Mrs. Merle Newman Williams filed her petition for declaratory judgment in Fulton Superior Court. The petition alleges that the plaintiff was awarded a widow’s year’s support setting aside to her certain real estate, that Atlanta Federal Savings & Loan Association subsequently sold the property at a legal sale pursuant to a power of sale contained in a conveyance from the plaintiff’s deceased husband to Atlanta Federal, that Atlanta Federal holds funds representing the plaintiff’s equity in the property and that the United States District Director of Internal Revenue has levied upon these funds to satisfy a tax lien. The petition requests the court to declare that the plaintiff’s claim by reason of her year’s support takes precedence over the claim of the Director of Internal Revenue and any and all other claims which might be filed against the funds.

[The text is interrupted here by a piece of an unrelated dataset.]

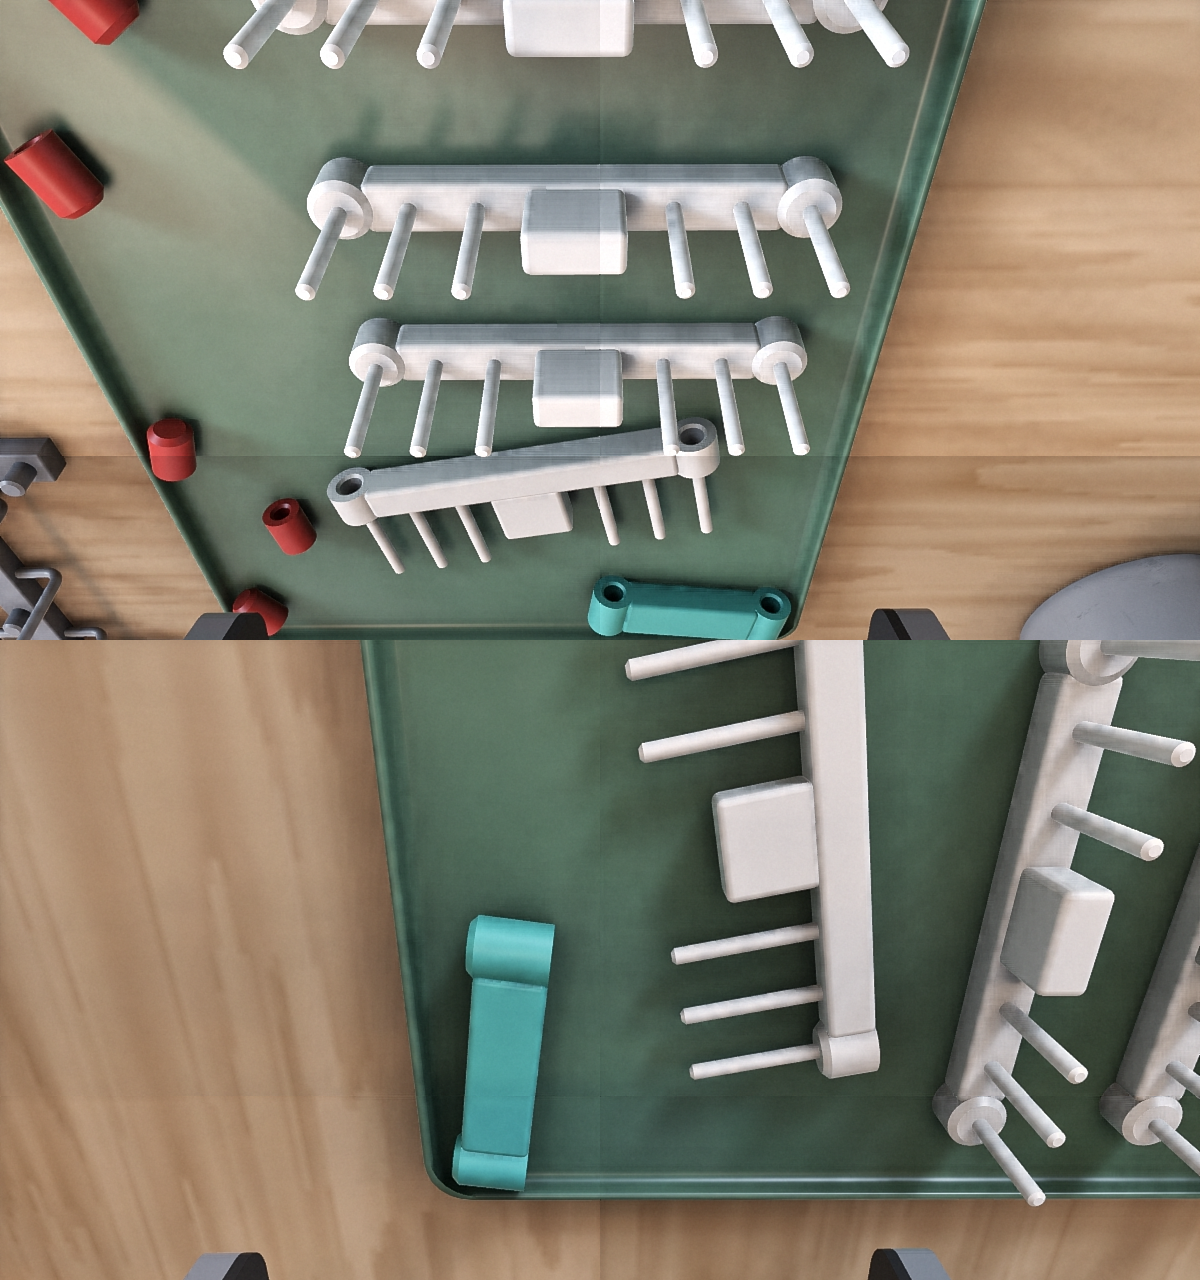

The District Director of Internal Revenue appeared specially to assert the lack of jurisdiction of the court, and thereafter the trial judge entered an order of dismissal. The plaintiff excepts to the judgment of the court dismissing her petition for declaratory judgment. Held:

62 Stat. 974 (1948) 28 U.S.C. § 2463 (1958) provides: “All property taken or detained under any revenue law of the United States shall not be repleviable, but shall be deemed to be in the custody of the law and subject only to the orders and decrees of the courts of the United States having jurisdiction thereof.” (Emphasis added.) The funds in question, levied upon under Int. Rev. Code of 1954, § 6331, were “taken or detained” under a revenue law of the United States, and thus, by clear statutory provision, jurisdiction of the case, at least where the plaintiff’s claim would interfere with control of the property by the District Director of Internal Revenue, is vested exclusively in the appropriate Federal courts. See generally: N. H. Fire Ins. Co. v. Scanlon, 362 U.S. 404 (80 SC 843, 4 LE2d 826); Universal Commercial Corp. v. Roani, 218 La. 997 (51 S2d 603). As the State court was without jurisdiction to grant the relief prayed for, there was no error in the judgment dismissing the petition.

Judgment affirmed.

Jordan and Eberhardt, JJ., concur. *389 Decided September 30, 1964. Young H. Fraser, for plaintiff in error. Louis F. Oberdorfer, Assistant U. S. Attorney General, Lee A. Jackson, Joseph Kovner, Charles L. Goodson, Slaton Clemmons, John 0. Jones, Paul Anderson, contra.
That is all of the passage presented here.